Industrial REIT Segro is the largest landowner in the area with more than 5M SF, and unsurprisingly it wants work on the new runway to begin as soon as possible.

“We now urge Parliament to continue this positive momentum and bring an end to indecision,” Chief Executive David Sleath said. “Access to new and emerging markets is fundamental to ensuring the U.K.’s place on the world stage and failure to expand Heathrow will leave the U.K. behind its international and European competitors.”

The office sector of towns near London will feel the benefit

As well as property in the immediate vicinity of Heathrow, Lambert Smith Hampton said other towns in the 65M SF Thames Valley office market such as Reading, Bracknell and Maidenhead could also expect a boost.

“The region is already benefitting from major improvements in rail infrastructure, namely the Western Rail Link to Heathrow and Crossrail, and Heathrow’s expansion will augment this investment,” du Sautoy said. “A large number of locations stand to benefit, including Chiswick, Ealing and Hammersmith in West London, together with key towns along the M4, such as Bracknell, Reading and Maidenhead, which are home to an array of global technology giants.”

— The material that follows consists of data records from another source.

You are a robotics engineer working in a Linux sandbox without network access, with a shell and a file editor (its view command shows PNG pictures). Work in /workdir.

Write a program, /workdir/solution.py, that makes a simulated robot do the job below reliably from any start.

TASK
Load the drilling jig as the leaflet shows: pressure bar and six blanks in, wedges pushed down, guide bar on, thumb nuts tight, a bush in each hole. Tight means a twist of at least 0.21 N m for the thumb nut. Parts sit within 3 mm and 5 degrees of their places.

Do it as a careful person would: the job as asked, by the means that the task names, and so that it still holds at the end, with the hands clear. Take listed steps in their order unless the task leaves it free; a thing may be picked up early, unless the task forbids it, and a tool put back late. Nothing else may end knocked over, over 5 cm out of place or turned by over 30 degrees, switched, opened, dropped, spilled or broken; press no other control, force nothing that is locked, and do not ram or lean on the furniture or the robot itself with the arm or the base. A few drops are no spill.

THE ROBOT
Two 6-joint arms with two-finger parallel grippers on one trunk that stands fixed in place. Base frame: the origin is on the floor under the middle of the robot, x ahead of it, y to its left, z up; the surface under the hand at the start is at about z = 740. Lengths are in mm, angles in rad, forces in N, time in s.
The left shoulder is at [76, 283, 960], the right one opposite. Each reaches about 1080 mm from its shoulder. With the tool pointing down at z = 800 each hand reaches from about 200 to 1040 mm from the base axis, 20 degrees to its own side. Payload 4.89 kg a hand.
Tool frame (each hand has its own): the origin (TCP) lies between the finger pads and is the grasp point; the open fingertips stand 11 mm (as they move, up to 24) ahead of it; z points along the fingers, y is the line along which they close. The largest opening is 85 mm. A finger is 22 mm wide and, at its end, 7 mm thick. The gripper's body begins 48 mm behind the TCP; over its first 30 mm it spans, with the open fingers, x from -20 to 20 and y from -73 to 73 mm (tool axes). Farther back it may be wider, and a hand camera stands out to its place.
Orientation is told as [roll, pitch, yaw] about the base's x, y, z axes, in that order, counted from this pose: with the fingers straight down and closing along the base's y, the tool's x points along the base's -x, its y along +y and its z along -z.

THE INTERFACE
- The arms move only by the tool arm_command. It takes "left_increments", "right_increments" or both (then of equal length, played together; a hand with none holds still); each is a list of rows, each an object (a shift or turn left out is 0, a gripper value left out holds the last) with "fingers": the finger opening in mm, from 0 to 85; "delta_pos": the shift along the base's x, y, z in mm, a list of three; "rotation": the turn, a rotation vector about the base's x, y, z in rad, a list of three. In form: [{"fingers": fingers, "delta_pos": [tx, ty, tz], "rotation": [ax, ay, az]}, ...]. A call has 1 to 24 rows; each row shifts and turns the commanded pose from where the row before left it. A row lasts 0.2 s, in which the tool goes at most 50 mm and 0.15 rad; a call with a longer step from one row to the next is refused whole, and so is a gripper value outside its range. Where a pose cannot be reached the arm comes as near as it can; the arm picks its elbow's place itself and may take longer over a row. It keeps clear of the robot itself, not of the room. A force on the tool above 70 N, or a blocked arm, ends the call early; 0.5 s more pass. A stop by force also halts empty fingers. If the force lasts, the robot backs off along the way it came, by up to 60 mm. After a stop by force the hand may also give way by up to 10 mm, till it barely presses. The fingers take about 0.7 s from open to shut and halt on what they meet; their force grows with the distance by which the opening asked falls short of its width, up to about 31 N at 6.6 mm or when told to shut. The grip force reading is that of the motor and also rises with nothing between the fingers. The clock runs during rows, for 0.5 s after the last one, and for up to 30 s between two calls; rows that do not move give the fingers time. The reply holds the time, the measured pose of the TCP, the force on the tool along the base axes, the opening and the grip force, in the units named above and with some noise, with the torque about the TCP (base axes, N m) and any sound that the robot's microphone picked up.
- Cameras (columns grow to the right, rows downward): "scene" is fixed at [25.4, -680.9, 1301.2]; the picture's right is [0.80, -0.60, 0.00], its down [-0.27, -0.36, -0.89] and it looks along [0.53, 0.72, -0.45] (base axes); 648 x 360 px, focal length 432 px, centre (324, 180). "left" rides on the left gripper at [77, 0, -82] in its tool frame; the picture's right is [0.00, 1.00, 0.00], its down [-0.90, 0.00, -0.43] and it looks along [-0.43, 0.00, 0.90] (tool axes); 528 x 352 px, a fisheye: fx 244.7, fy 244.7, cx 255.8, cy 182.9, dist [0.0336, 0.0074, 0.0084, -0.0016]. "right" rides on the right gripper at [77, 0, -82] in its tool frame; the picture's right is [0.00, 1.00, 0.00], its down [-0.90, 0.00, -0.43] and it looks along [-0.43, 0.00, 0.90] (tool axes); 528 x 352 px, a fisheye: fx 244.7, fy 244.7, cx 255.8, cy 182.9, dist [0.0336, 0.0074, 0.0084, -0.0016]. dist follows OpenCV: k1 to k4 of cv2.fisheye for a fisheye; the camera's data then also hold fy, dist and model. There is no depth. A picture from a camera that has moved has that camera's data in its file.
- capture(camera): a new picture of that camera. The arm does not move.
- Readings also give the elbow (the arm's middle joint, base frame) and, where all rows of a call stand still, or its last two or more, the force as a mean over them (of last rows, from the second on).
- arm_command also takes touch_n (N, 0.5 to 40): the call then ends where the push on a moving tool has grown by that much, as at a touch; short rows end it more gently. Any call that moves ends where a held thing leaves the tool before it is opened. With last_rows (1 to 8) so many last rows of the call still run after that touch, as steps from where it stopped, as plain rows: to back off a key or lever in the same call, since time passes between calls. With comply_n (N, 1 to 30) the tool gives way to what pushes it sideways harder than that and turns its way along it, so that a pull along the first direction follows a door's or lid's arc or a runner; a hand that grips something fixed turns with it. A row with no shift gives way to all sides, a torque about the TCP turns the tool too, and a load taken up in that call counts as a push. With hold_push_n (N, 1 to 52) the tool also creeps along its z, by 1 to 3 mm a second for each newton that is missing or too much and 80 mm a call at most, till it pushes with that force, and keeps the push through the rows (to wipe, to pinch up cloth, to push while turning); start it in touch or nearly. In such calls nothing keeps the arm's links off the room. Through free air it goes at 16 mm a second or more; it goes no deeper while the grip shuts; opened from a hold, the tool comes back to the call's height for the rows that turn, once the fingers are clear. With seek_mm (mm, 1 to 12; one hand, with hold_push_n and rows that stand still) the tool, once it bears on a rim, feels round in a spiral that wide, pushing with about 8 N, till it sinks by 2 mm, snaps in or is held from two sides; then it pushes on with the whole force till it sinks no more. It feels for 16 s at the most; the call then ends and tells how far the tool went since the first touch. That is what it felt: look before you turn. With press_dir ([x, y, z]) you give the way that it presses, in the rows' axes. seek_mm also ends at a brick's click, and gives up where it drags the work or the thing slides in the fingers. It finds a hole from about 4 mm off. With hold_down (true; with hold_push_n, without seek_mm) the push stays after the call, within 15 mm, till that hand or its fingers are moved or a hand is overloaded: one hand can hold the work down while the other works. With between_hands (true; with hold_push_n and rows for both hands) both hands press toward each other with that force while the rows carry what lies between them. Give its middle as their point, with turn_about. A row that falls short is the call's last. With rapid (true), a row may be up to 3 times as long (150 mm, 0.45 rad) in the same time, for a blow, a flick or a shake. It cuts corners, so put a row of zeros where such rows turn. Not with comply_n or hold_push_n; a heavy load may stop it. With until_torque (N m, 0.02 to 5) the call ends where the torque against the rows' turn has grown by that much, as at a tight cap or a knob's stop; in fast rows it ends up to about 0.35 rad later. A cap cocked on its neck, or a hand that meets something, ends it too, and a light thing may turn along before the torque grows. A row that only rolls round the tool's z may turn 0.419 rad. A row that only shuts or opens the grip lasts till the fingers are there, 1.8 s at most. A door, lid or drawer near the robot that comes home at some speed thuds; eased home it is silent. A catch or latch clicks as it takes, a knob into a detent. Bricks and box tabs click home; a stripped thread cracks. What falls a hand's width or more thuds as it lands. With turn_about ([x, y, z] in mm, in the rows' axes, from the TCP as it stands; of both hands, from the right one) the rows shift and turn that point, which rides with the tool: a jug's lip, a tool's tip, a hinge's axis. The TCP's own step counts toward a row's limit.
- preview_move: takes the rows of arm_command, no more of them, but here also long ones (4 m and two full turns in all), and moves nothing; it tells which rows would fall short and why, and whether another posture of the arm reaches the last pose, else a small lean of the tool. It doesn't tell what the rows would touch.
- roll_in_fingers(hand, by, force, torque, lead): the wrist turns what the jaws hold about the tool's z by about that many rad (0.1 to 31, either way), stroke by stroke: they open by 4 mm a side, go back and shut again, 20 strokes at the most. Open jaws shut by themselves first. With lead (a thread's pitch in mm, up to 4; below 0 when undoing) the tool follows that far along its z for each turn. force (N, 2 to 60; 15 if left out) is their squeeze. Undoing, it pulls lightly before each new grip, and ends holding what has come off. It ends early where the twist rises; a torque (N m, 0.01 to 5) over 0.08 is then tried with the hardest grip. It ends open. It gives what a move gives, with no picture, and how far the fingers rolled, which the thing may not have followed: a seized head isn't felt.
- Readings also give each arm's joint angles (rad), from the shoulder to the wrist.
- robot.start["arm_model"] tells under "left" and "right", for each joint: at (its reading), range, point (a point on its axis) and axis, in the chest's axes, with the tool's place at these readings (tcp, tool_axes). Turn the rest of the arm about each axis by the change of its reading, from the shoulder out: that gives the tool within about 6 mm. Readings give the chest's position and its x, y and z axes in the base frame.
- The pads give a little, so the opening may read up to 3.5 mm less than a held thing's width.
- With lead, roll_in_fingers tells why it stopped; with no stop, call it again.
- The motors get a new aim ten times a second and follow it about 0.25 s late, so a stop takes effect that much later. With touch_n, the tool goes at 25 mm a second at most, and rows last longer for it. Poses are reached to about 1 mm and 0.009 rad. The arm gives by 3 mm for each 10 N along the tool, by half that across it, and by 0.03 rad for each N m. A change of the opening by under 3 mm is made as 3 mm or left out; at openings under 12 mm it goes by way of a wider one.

Start looking for hotel sites near the airport

Hospitality is another sector that will see a large increase in demand as a result of the third runway. Savills estimated that Heathrow will require another 3,500 hotel beds, an increase of more than 30% on current levels, and that expansion will allow the development of new short-stay brands. Hotels in the area have occupancy rates of around 80%, meaning that an increase in passengers will create a need for new schemes.

Property within the airport itself will expand massively


Even before the Heathrow third runway was approved the airport had appointed architects Grimshaw and Benoy to draw up designs for a £16B master plan to significantly increase the amount of offices, retail, leisure and hospitality within the bounds of the airport itself. The aim of the master plan, the architects said, was to blur the boundaries between the airport and the surrounding area, making it a commercial property destination in and of itself.

The outlook for residential is not so great

The one property sector that would be negatively affected is residential. Increased noise and air pollution could cause residential prices in the Heathrow area to fall by up to 20%, estate agent eMoov predicts. Some homes will have to be compulsorily purchased to facilitate the development of the third runway, a programme that could cost up to £2.6B.